Comment faire passer le groupe avant tous les désirs individualistes ? L’entraîneur du Chelsea FC, José Mourinho, sait mobiliser ses équipes en définissant continuellement un but commun à tous. Avant entraîneur du FC Porto, chaque saison commençait par un mail adressé personnellement à tous les joueurs de l’équipe. Les agences ont tout intérêt à s’inspirer de ce modèle en communiquant individuellement les objectifs personnels de chacun tout en faisant l’analogie entre les objectifs personnels et ceux de l’agence. De cette façon la motivation de chacun est décuplée !

 

4) La gestion des talents au cœur de la performance

Pour donner du temps aux jeunes joueurs de s’imprégner de l’identité du club et de s’adapter au mieux aux méthodes de travail avant de devenir titulaires  le FC Porto met en place des remplaçants derrière chaque titulaire. Les agences devraient elles aussi créer des pépinières de talents suivi dès leur premier stage dans l’entreprise.

 

5) Maîtriser le changement 

 L’équipe espagnole lors de la dernière édition du mondial est restée sur ses acquis avec un jeu identique consistant à conserver la balle le plus longtemps.

Pour rester innovants, les entraîneurs puisent plusieurs techniques dans les différents clubs fréquentés et en font une synthèse pour définir le jeu idéal en remettant en cause constamment ce qui est fait. Tout comme un entraîneur et son équipe qui regardent un match du futur adversaire, les dirigeants doivent avoir une connaissance parfaite de ce qui se fait ailleurs.

 

6) La gestion des Data devient un enjeu central pour le sport

 Le taux de réussite d’un penalty va de 70 à 87% selon une étude publié dans Soccer et Society en 2009.  Le niveau de réussite étant maximum lorsque le joueur  attend que le gardien plonge pour tirer dans l’axe du but.  Des études que l’entraineur des Pays Bas a dû lire car il a changé le gardien dans la dernière minute de jeux lors des quarts de finale contre le Costa Rica ce qui est un facteur d’augmentation des chances de marquer.

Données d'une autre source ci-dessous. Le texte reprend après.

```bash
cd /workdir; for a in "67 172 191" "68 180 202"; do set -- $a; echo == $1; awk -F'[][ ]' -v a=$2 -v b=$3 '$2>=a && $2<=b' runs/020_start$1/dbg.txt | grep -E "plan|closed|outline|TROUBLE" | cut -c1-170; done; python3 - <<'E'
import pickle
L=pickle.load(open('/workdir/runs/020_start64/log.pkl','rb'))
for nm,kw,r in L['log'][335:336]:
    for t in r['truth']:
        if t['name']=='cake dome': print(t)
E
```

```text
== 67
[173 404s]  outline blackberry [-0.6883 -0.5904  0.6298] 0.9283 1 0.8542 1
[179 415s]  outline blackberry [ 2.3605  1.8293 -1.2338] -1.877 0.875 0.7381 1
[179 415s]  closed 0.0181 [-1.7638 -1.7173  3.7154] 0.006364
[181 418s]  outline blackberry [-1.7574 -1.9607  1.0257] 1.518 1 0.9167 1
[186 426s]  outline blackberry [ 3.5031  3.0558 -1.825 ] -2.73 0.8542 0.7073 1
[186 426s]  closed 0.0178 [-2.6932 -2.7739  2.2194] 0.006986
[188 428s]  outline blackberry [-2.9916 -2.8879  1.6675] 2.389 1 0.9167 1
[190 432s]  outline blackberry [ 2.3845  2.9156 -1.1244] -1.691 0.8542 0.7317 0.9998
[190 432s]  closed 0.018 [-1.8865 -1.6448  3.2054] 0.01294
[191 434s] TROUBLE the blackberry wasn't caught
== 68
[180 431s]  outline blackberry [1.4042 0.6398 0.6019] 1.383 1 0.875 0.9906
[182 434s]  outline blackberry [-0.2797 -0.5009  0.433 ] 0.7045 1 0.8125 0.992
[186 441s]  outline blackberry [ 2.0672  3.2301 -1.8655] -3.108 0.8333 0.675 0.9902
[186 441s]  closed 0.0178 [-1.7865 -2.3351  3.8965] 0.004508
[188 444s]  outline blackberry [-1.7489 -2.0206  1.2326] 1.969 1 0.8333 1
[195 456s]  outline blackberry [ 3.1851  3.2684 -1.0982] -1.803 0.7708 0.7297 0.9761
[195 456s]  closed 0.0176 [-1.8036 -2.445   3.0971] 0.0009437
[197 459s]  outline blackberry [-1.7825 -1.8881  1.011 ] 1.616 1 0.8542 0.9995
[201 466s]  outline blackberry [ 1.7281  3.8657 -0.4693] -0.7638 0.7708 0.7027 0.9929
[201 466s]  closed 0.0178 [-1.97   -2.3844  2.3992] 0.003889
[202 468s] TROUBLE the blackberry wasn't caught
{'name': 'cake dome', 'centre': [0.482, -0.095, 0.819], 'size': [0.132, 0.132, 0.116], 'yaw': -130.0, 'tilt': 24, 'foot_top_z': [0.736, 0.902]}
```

Une bonne connaissance des datas aide à prendre une décision même si elle ne remplace pas le sang-froid et l’engagement.

 

7) Moment of truth ou « la vérité du terrain »

 Lorsque tous les ingrédients sont réunis : une bonne équipe, un collectif homogène soudé derrière un objectif et une stratégie, alors « la parole est au terrain » comme le rappelait souvent Aimé Jacquet. C’est lorsque le cadre est solide que peuvent jouer à plein l’inspiration, la créativité…

L’intégration n’est pas aujourd’hui une priorité mails il a fort à parier que le jour où les entreprises prendrons conscience de son importance, ils feront appel à des sportifs de renom  leur donner les clefs d’un management d’équipe réussi !

Le désastre Brésilien face à l’Allemagne (7-1) restera la conséquence des  fragilités  de la sélection brésilienne (le plus faible taux de passes réussies des quatre demi-finalistes) néanmoins, l’efficacité du « collectif Allemand » nous conforte dans  l’importance  de l’intégration en football et en communication.